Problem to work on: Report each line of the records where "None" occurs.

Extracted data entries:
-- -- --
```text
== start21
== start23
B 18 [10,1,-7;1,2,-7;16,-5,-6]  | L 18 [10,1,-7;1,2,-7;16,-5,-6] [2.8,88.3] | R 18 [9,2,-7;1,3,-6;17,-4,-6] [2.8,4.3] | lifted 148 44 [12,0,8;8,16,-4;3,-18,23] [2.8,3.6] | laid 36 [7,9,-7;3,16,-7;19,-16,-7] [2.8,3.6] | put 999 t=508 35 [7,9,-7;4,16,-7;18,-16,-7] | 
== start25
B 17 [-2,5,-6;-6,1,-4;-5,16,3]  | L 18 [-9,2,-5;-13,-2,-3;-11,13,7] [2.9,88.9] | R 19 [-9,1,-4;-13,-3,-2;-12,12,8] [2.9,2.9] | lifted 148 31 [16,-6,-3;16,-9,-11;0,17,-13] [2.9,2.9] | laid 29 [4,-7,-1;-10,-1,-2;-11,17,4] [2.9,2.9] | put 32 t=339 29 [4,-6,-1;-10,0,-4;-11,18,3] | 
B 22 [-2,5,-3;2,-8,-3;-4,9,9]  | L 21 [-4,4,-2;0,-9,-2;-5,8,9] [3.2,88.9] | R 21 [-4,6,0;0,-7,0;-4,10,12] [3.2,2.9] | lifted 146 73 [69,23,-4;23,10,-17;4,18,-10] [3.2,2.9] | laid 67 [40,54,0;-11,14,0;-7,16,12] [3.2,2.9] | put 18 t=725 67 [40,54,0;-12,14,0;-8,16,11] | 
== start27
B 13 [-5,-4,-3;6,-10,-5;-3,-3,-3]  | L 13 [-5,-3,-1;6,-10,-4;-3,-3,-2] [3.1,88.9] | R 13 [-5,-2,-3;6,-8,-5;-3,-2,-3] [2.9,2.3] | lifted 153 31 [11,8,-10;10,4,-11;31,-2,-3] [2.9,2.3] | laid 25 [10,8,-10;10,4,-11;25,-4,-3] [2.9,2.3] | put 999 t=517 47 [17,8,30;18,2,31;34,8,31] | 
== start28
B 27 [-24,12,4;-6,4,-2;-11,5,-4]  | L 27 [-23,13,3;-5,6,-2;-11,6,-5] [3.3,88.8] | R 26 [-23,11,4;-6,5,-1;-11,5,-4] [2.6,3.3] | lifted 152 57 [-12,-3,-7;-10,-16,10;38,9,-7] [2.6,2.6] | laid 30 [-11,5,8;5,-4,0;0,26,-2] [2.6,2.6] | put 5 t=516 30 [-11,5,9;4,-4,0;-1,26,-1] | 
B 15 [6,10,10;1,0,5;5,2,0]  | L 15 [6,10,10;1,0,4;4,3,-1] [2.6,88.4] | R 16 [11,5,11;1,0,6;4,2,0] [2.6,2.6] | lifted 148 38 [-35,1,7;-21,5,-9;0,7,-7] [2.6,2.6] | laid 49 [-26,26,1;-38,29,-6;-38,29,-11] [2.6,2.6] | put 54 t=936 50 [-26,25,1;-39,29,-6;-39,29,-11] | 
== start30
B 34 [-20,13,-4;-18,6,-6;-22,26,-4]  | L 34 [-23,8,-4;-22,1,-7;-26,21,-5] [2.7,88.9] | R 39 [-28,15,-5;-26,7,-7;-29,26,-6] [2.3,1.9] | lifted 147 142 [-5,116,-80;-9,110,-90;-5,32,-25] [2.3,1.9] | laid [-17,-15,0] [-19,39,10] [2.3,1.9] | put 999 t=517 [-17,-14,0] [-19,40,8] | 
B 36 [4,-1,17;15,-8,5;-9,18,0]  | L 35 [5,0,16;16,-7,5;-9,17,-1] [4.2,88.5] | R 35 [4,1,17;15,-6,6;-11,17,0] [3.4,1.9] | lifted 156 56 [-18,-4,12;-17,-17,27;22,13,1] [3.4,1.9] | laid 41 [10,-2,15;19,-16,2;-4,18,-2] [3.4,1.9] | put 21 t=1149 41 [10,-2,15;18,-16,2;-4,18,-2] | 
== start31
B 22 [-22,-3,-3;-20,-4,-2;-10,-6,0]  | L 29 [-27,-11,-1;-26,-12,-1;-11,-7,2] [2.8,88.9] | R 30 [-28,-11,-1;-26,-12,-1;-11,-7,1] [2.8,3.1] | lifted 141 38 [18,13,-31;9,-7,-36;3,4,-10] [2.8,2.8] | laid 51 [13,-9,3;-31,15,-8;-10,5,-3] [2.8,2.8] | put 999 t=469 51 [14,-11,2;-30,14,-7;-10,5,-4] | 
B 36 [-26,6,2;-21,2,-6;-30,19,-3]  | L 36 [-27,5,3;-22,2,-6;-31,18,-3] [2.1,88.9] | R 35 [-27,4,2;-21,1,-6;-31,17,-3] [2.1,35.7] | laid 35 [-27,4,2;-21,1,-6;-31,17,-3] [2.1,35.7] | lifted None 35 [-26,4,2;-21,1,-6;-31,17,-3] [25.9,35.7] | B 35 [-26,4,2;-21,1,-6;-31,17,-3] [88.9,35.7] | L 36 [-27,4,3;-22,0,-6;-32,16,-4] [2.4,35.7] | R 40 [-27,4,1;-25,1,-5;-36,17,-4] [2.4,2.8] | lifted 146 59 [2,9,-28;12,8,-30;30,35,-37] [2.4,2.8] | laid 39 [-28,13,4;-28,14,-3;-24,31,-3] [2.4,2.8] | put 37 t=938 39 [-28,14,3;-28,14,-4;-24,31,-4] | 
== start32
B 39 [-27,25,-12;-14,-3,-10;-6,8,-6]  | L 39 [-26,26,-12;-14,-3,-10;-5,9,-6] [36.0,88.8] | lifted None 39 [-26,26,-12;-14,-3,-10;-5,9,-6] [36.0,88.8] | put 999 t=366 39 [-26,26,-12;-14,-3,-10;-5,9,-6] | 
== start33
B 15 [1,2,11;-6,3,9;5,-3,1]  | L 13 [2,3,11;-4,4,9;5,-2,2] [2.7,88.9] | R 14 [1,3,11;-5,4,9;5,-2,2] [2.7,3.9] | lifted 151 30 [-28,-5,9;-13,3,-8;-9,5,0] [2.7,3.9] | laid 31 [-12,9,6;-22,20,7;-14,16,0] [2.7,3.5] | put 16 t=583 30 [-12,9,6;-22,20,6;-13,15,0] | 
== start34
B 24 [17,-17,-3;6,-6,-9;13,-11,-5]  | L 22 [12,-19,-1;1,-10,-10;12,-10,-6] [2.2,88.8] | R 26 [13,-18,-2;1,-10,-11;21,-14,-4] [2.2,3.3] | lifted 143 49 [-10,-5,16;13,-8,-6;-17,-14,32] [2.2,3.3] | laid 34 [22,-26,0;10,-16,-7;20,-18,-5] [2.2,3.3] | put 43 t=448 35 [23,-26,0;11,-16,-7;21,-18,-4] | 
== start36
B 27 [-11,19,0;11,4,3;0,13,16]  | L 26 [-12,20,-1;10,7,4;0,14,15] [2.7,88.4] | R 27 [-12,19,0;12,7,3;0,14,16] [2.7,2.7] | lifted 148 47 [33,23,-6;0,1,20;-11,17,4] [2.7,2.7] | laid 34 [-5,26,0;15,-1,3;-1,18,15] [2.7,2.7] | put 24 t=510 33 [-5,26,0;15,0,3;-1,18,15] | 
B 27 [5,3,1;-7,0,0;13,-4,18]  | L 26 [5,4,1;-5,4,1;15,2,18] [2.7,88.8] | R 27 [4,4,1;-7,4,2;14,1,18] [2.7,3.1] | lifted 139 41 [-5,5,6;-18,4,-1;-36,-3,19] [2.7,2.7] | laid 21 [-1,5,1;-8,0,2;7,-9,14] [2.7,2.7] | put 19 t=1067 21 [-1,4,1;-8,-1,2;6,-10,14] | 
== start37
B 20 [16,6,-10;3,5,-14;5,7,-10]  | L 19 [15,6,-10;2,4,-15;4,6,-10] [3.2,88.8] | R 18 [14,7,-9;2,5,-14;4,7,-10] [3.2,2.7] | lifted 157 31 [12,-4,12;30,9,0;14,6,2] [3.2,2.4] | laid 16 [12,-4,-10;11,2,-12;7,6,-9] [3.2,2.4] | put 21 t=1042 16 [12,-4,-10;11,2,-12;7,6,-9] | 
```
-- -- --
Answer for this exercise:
B 36 [-26,6,2;-21,2,-6;-30,19,-3]  | L 36 [-27,5,3;-22,2,-6;-31,18,-3] [2.1,88.9] | R 35 [-27,4,2;-21,1,-6;-31,17,-3] [2.1,35.7] | laid 35 [-27,4,2;-21,1,-6;-31,17,-3] [2.1,35.7] | lifted None 35 [-26,4,2;-21,1,-6;-31,17,-3] [25.9,35.7] | B 35 [-26,4,2;-21,1,-6;-31,17,-3] [88.9,35.7] | L 36 [-27,4,3;-22,0,-6;-32,16,-4] [2.4,35.7] | R 40 [-27,4,1;-25,1,-5;-36,17,-4] [2.4,2.8] | lifted 146 59 [2,9,-28;12,8,-30;30,35,-37] [2.4,2.8] | laid 39 [-28,13,4;-28,14,-3;-24,31,-3] [2.4,2.8] | put 37 t=938 39 [-28,14,3;-28,14,-4;-24,31,-4] | 
B 39 [-27,25,-12;-14,-3,-10;-6,8,-6]  | L 39 [-26,26,-12;-14,-3,-10;-5,9,-6] [36.0,88.8] | lifted None 39 [-26,26,-12;-14,-3,-10;-5,9,-6] [36.0,88.8] | put 999 t=366 39 [-26,26,-12;-14,-3,-10;-5,9,-6] | 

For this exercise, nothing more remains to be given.